As the Republican Party looks to appeal to an increasingly less white and more ethnically diverse electorate, Jindal appears uninterested in playing up his ethnic background as he considers a 2016 presidential bid.
“I think this whole thing is silly. I think the left is obsessed with race. I think that the reality is, one of the dumbest ways we divide people is by skin color,” Jindal said.
“I will give you permission in every picture you run of me, every story you run about me, you have my permission to put a disclaimer, to put a note that, I’m not white.”
Jindal’s parents immigrated to the United States from India in the early 1970s, some months before the second-term governor was born.
“We’re all Americans, and one of the great things — one of the great aspects of our country is that we’ve been a melting pot, it shouldn’t matter whether you came here five minutes ago or 100 years ago, we’re all Americans and that’s the important thing,” he said.

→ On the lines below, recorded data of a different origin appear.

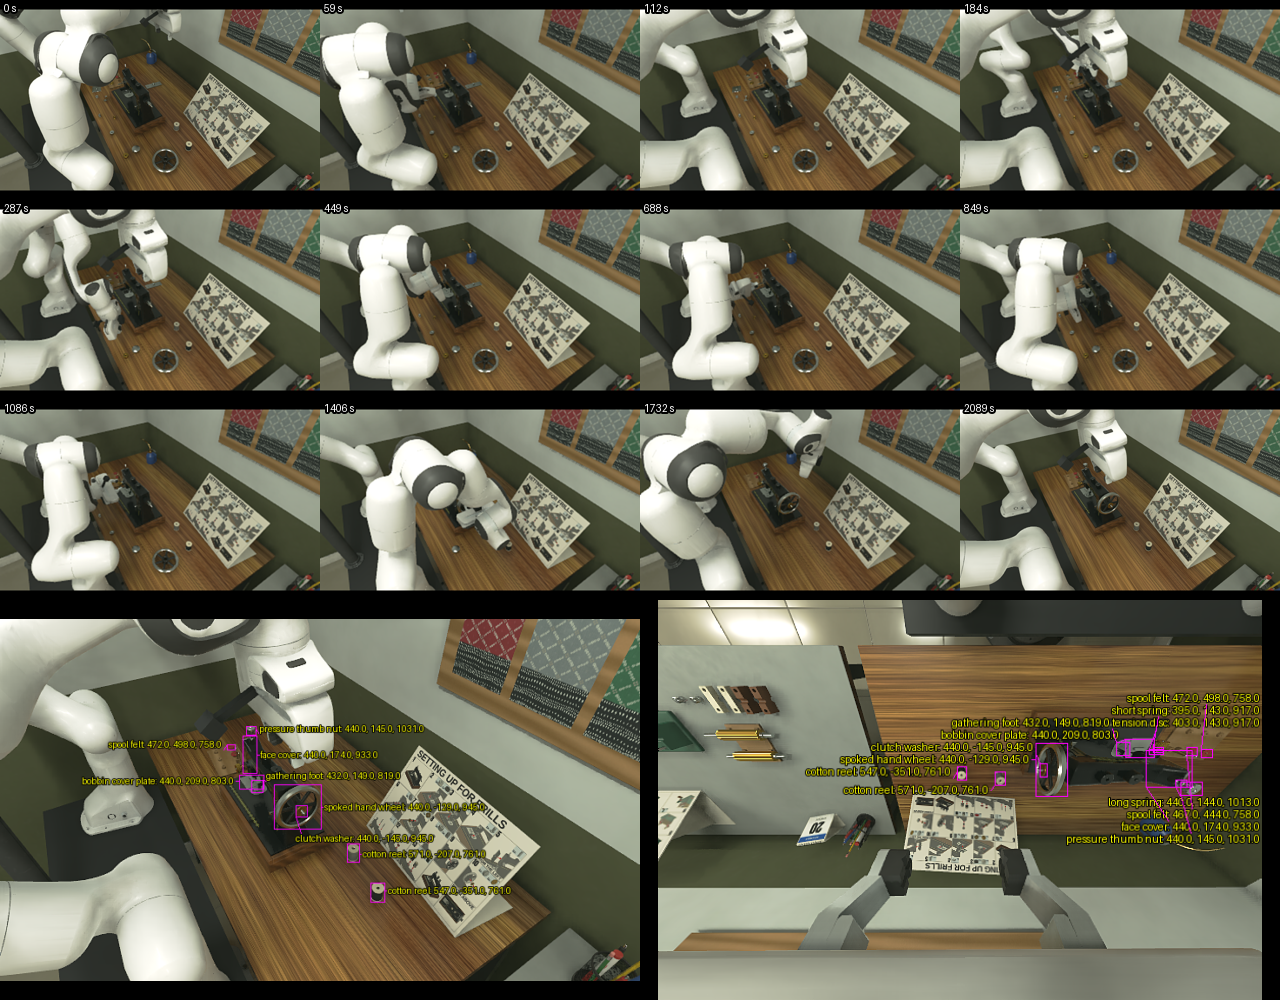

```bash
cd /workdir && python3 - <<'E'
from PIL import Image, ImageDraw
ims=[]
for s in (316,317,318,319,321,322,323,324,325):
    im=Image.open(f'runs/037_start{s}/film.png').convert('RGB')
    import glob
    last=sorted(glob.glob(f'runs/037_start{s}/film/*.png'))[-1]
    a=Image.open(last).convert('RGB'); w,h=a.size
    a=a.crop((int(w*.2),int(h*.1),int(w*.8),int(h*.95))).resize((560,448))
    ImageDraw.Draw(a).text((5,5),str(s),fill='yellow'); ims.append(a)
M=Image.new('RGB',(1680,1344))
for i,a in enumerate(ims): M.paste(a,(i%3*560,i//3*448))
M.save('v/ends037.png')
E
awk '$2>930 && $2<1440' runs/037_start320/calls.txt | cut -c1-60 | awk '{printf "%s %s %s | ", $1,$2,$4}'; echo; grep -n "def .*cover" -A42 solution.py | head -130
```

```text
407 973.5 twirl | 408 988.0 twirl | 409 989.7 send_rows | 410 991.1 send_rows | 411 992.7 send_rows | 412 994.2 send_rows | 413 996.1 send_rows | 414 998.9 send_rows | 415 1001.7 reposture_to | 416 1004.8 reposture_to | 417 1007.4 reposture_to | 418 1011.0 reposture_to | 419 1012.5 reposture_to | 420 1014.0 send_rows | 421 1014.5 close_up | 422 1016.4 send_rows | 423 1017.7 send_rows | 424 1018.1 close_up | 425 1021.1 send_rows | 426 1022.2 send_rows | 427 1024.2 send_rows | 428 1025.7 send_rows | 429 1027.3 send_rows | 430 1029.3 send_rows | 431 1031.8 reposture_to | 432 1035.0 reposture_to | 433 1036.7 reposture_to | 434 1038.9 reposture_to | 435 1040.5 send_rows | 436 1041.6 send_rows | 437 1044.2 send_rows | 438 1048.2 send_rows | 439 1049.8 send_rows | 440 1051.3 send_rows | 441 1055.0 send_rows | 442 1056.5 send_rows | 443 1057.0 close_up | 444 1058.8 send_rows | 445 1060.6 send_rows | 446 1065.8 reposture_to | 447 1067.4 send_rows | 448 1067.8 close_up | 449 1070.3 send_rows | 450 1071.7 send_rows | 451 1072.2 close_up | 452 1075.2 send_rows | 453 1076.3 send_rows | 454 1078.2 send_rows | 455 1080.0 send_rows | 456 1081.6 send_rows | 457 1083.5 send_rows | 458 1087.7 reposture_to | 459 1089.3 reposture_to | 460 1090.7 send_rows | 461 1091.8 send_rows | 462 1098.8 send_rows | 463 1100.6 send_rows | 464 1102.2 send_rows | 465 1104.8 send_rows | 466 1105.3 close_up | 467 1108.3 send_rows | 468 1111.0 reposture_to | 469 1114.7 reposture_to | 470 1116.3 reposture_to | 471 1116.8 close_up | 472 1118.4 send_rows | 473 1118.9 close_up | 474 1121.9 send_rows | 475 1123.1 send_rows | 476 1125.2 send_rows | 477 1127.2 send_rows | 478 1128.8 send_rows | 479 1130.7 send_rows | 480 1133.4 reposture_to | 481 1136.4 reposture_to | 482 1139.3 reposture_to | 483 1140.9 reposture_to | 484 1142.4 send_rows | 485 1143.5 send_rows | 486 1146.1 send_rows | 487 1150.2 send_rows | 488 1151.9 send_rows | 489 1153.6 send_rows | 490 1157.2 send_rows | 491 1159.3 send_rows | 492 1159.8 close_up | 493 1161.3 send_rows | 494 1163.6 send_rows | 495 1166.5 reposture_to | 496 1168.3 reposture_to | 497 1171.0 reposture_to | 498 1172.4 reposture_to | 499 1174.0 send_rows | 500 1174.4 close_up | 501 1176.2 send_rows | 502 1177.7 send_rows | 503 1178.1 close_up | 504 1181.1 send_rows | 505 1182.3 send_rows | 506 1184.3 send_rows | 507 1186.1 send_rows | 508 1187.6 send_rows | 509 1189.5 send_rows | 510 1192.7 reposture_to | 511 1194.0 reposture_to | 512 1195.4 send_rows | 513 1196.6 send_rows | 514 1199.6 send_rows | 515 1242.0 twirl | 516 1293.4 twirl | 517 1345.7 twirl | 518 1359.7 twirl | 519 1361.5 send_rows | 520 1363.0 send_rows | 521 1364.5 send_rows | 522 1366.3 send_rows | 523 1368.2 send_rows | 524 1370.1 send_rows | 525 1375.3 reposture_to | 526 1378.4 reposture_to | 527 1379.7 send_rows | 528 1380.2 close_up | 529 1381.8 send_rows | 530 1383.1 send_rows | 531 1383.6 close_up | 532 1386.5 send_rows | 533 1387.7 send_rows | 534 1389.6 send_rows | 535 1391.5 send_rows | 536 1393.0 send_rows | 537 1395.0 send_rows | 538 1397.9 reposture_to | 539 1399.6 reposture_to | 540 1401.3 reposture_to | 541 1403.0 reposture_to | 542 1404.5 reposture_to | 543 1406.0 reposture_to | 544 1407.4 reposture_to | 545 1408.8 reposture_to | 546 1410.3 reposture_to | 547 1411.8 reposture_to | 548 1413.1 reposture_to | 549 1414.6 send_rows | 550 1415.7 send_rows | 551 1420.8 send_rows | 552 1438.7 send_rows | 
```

Jindal indicated he would make a final decision on whether to run for the White House some time in the next few months.
“My wife and I continue to think about it,” he said. “Who is the next president is not as important and what the next president does. We face serious challenges. I think this is an election that will be a serious election, not just about who can tell the best jokes or deliver the best speech.”
The Republicans bring additional diversity to the presidential field with Florida Sen. Marco Rubio, whose parents came to the U.S. from Cuba, Texas Sen. Ted Cruz, whose father also came from Cuba, and African-Americans Ben Carson, retired neurosurgeon, and businesswoman and 2010 California Senate candidate Carly Fiorina.